IOM KIPPUR
(trecho do livro "Gehinnom" - leve em conta que isto é apenas um trecho, portanto há coisas antes e depois dele)
₢Sarah D. A. Lynch
Agora, Iom Kippur é o dia mais sagrado do Povo da Terra, e isso se reflete em todos nós, o Povo dos Céus. É quando na Terra eles se conscientizam da responsabilidade que carregam dentro de si.
E foi bem aí que comecei aceitar a decisão do Conselho de deixar Airumã só, para que escolhesse. A única maneira de me seguir, quer dizer, ser parte da minha Essência no Povo dos Céus, seria que ela escolhesse, voluntariamente, ser parte da Essência no Povo da Terra. E ela precisava se dar conta da extensão da responsabilidade e do peso daquela escolha. Ela já conhecia o fardo de ser diferente, por ser indígena. Mas ninguém jamais acusara os indígenas de causarem todas as desgraças do mundo.
Sempre foi um perigo fazer parte do Povo. Por mais assimilados que estivessem em uma sociedade, em um país, por mais que muitos dentre eles tentassem esquecer quem eram e se mantivessem à parte dos demais, cada um deles era, e sabia que era, diferente. Não era superioridade racial ou intelectual. Eles tampouco não eram mais espertos que os demais.

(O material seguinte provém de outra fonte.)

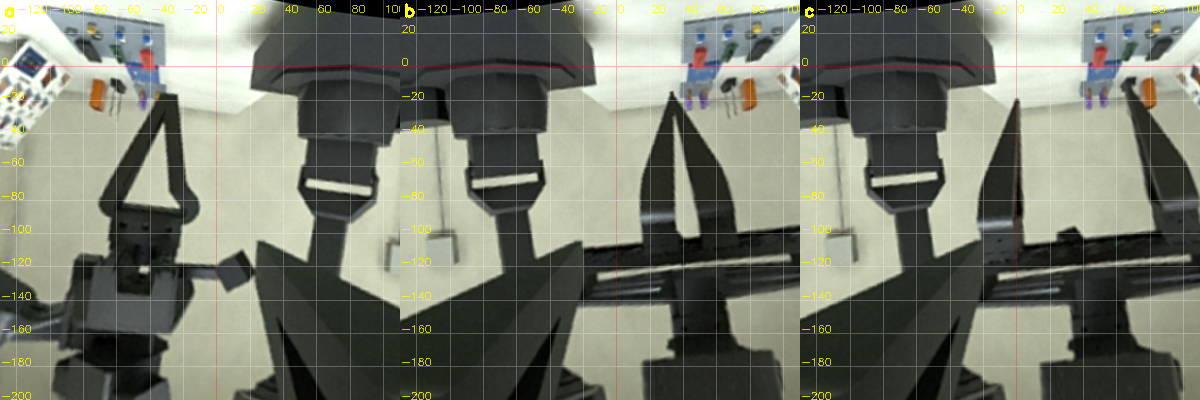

E não era que não tivessem livre arbítrio, como nós, o Povo dos Céus – apenas esse livre arbítrio estava intrinsecamente entrelaçado, no seu próprio DNA, à obediência aos Desígnios de HaShem, e a não obediência lhes causava profundo turbilhão interno.
Não era surpresa, então, que eles fossem as criaturas mais predispostas a conflitos íntimos de todo o planeta, propensos à depressão, ao questionamento interior, ao tumulto de consciência. E isso resultava em grande atividade artística e científica. O Povo extravasava na criação sua batalha entre livre arbítrio e obediência ao que estava enraizado na sua própria estrutura genética.
Ao mesmo tempo, nas comunidades que não negavam suas raízes, as Leis, as palavras dos Sábios e as tradições milenares eram passadas de pai para filho, de mãe para filha, condicionando-os ainda mais, desde pequenos, a seguir inconscientemente aquela intrínseca cadeia de comando, e a manter uma unidade de defesa mútua. E por isso nenhuma força da Terra, através dos milênios, conseguira destruir sua existência. O Povo inteiro era como um exército, mesmo os mais recalcitrantes.
E tampouco era de se admirar que seu mais sagrado dia fosse Iom Kippur – o Dia da Expiação, que, como já disse, vem dez dias depois do Ano Novo, Rosh HaShanah. Esses dez dias são conhecidos como ‘Dias de Assombro’, os dez dias de Teshuvah – arrependimento.
Para entender a importância cósmica disso tudo, preciso explicar algumas coisas. Veja bem: antes mesmo de que tudo viesse a ser, quer dizer, a Terra e os Céus, logo depois de criar seu próprio Conceito, HaShem trouxe Teshuvah à existência (HaZohar, Tol´dot). E por que seria isto? Porque quando algo é criado, seu oposto também é criado. Luz e sombra. Bem e mal. Matéria e não-matéria. Assim, ao criar a Terra, a sua destruição também seria criada, então era preciso que seu processo de regeneração fosse possível. E a regeneração da Terra dependeria daqueles que eram os únicos capazes de destruí-la: os humanos. Não os animais, não as plantas, não os minerais.
Então, antes mesmo que tudo existisse, HaShem trouxe para os humanos o arrependimento. E como os humanos se rebelaram, Ele separou para si um Povo, e entregou a eles o fardo.
Os dez dias de Teshuvah, quer dizer, de arrependimento, culminam com a expiação – o pedido de perdão. Ao pôr-do-sol, ao acender as velas saudando o início do novo dia, a Luz da Shekinah rompe as trevas dos erros humanos, para levar até HaShem os pedidos de perdão de Seu Povo. Então eles têm a oportunidade de trazer de volta à existência tudo o que fora destruído. E é por tudo isso que não se pede perdão apenas pelos próprios erros, mas também pelos erros da Nação e os erros do Mundo. Afinal, o destino da Terra está, e sempre estará, nos rogos do Povo do Verbo Impronunciável, que carrega o fardo da Teshuvah.